Palestinian Authority President Mahmoud Abbas is a worthy and serious partner, and it was certainly possible to reach a peace agreement with him during the past three years, President Shimon Peres told Haaretz.
"I am aware that there are other opinions [about whether Abbas can or wants to make peace], but I don't accept them, and I have a little experience," Peres said during an interview last week in the President's Residence in Jerusalem.
"I've had no small number of conversations with Abu Mazen," Peres continued, referring to Abbas by his less formal name. "All of them were with the prime minister's knowledge. He knows all the details. Based on these conversations, I'm convinced we could have achieved peace with Abu Mazen. He's a worthy partner and can deliver the goods."
So why hasn't that happened?
"Because the prime minister thinks there's a different way," Peres said. "[Prime Minister Benjamin] Netanyahu removed hundreds of roadblocks in the West Bank, which contributed a lot to strengthening the Palestinian economy and to building a state-in-the-making. But there were no negotiations.
"We also built a state before we became a state," Peres said. "To a great degree, that's what the Palestinians are doing today."

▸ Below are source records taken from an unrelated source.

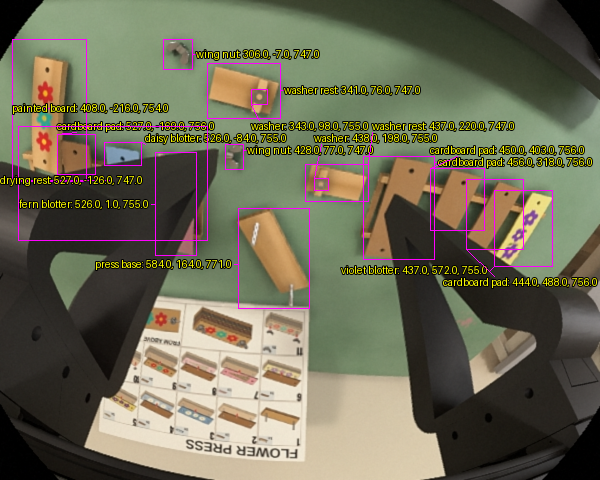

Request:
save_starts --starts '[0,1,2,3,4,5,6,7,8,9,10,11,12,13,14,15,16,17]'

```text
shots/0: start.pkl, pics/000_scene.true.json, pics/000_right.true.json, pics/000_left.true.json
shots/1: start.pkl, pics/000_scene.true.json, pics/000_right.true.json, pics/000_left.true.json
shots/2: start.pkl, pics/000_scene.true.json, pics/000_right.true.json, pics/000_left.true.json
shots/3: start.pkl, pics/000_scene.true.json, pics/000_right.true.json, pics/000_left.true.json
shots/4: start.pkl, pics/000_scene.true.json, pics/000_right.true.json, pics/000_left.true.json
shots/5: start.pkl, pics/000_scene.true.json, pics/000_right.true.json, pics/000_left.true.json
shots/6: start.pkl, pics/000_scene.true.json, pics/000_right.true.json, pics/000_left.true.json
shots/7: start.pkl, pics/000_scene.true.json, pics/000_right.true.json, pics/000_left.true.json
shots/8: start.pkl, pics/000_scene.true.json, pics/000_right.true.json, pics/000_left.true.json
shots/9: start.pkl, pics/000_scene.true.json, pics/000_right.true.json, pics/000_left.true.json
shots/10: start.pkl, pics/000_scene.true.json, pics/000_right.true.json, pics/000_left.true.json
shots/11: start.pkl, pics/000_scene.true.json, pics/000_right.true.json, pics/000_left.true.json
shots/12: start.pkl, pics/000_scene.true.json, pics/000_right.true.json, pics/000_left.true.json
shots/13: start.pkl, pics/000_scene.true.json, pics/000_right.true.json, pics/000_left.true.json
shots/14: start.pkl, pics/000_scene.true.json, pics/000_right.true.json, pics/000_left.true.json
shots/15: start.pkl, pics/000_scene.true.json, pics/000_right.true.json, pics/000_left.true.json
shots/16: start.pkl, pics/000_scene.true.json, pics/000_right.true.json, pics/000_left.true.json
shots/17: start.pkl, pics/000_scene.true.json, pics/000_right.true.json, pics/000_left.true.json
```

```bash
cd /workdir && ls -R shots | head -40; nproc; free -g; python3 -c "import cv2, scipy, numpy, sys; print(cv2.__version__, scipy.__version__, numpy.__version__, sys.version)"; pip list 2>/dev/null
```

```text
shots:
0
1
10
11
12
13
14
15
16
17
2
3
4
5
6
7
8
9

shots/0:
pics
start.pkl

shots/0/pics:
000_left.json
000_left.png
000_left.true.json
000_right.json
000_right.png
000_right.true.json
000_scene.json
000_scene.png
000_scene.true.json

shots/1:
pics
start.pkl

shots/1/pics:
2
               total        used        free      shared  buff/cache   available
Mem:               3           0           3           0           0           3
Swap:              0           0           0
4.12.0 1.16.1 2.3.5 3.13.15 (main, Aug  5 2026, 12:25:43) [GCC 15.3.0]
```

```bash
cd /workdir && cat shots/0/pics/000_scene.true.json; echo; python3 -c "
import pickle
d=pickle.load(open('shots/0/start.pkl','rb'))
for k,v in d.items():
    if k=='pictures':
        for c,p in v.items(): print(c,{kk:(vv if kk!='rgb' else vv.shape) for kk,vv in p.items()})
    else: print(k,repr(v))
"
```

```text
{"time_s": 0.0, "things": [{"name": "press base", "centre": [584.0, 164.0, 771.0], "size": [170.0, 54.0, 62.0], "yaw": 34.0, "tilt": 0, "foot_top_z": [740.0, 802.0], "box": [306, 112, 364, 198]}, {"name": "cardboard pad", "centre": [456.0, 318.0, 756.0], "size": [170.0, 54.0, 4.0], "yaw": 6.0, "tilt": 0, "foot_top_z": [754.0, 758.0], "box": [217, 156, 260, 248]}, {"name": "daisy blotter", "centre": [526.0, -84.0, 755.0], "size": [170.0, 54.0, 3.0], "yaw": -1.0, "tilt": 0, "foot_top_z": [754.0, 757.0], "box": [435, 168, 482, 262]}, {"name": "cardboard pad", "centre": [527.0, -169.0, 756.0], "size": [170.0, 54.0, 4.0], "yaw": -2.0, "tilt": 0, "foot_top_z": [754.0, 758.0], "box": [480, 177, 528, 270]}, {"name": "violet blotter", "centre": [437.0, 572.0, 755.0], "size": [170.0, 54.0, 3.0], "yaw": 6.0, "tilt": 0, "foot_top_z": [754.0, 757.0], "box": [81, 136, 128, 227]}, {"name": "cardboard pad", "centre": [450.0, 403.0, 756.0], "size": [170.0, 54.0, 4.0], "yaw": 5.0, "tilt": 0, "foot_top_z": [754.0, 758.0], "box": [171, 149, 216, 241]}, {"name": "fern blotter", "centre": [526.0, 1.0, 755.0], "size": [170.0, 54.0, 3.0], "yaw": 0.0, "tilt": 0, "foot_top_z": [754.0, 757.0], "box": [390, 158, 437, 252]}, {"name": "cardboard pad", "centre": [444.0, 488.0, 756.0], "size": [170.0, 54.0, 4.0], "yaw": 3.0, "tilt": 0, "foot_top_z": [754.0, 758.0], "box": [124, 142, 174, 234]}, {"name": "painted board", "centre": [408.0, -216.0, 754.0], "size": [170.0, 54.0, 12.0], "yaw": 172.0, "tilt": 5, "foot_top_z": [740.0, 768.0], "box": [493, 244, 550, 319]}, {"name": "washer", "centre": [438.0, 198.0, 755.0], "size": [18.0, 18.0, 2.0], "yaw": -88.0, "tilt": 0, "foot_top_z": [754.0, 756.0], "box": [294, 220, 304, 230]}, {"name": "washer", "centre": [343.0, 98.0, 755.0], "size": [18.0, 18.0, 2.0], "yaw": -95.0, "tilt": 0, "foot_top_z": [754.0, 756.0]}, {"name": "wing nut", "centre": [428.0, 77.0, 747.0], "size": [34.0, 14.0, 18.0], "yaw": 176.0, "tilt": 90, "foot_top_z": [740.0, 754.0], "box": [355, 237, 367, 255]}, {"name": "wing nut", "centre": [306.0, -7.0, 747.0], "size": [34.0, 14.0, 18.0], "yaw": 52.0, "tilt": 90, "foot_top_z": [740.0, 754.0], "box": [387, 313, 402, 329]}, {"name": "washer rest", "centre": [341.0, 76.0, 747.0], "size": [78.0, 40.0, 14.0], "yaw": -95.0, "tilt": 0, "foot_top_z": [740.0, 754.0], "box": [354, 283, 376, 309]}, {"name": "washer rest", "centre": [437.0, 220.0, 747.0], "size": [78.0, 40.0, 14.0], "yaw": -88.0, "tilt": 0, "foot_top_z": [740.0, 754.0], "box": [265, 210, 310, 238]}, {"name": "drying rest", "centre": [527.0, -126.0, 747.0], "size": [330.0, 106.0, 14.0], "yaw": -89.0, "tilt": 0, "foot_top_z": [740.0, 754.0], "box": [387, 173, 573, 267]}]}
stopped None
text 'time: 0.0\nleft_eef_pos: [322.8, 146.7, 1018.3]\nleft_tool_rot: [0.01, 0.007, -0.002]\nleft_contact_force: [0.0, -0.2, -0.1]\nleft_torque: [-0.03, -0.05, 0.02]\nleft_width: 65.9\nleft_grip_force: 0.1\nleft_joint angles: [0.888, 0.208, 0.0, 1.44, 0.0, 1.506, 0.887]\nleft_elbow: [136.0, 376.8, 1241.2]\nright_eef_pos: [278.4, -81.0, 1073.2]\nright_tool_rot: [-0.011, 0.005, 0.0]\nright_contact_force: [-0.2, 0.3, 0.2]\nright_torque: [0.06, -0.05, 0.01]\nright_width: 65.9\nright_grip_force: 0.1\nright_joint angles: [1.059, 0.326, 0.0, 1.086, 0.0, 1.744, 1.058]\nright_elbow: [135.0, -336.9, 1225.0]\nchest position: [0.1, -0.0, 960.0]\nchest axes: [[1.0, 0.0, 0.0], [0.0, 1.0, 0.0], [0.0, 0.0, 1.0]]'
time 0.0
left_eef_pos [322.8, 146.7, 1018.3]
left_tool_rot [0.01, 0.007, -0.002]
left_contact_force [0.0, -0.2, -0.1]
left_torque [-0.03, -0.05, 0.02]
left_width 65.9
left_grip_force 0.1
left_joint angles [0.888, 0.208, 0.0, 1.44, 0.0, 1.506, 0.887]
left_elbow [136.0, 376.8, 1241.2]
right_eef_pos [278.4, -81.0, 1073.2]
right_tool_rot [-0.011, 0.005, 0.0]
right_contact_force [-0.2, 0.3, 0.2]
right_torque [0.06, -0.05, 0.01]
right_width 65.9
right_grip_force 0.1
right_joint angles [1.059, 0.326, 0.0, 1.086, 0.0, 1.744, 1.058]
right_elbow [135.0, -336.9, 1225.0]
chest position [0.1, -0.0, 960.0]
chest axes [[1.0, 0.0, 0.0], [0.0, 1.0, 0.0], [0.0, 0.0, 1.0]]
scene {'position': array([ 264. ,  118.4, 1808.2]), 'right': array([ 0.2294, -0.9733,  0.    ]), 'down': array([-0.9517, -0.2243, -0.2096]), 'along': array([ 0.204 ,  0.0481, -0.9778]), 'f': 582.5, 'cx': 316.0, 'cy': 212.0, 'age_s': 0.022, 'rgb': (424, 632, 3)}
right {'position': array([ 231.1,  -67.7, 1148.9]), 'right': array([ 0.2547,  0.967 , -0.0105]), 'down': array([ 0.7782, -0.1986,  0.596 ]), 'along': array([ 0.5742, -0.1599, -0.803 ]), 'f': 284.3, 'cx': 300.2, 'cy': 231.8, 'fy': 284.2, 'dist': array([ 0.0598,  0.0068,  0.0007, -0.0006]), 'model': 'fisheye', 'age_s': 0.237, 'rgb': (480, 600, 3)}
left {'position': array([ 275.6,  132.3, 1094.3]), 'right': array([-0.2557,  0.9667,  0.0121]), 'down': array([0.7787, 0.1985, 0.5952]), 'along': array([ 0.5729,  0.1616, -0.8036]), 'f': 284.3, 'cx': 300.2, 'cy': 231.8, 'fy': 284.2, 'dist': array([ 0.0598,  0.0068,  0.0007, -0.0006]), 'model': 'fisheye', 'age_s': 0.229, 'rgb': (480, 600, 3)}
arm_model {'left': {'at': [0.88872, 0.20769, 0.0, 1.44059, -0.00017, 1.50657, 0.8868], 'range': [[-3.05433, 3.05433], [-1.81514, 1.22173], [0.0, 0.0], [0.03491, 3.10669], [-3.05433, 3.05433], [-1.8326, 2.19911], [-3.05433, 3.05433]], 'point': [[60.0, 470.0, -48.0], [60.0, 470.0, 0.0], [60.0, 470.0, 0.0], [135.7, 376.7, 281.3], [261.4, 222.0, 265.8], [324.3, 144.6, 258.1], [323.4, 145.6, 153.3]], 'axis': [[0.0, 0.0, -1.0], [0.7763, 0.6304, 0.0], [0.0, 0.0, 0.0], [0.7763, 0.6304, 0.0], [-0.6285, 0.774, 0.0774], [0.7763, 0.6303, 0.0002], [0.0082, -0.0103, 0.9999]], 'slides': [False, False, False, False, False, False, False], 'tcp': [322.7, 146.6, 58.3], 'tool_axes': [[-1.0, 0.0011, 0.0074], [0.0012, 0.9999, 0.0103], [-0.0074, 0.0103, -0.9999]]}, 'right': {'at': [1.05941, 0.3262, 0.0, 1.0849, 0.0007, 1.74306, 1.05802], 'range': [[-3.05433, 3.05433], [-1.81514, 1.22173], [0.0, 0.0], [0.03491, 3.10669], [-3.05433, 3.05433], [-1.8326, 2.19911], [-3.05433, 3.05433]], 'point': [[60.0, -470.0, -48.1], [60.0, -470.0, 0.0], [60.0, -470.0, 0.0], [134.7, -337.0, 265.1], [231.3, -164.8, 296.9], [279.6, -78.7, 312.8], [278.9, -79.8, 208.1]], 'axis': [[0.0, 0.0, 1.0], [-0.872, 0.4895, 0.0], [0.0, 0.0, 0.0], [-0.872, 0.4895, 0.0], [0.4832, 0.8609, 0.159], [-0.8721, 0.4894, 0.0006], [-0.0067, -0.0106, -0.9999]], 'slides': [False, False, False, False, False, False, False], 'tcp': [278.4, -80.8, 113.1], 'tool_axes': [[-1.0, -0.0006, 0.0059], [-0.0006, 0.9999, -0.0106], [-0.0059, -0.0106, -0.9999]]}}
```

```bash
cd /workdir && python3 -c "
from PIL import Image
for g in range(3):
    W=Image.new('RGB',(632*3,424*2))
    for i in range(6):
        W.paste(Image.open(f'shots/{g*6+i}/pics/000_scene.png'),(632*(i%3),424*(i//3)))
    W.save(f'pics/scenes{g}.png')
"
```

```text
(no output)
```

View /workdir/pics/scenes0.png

In private conversations, Peres has compared the Netanyahu government to an "uncalibrated scale." He explained, "When a scale is not calibrated, you can never get a correct weight. A government has to be established on a zeroed scale. When a government tilts to the right or to the left, the decisions made are never the correct decisions. I thought there should have been a national unity government, and I still think so."
Asked what the chances were of an Israeli-Palestinian peace agreement in the coming three years, Peres said, "There's a reasonable chance. I don't know any prime minister who has influenced reality more than reality has influenced him. There is no prime minister who isn't eventually influenced by reality."
As to his personal plans after he retires from the presidency in just over two years, Peres said he would like to deal with science, particularly brain research. He said he would not initiate or encourage any move to extend his term as president.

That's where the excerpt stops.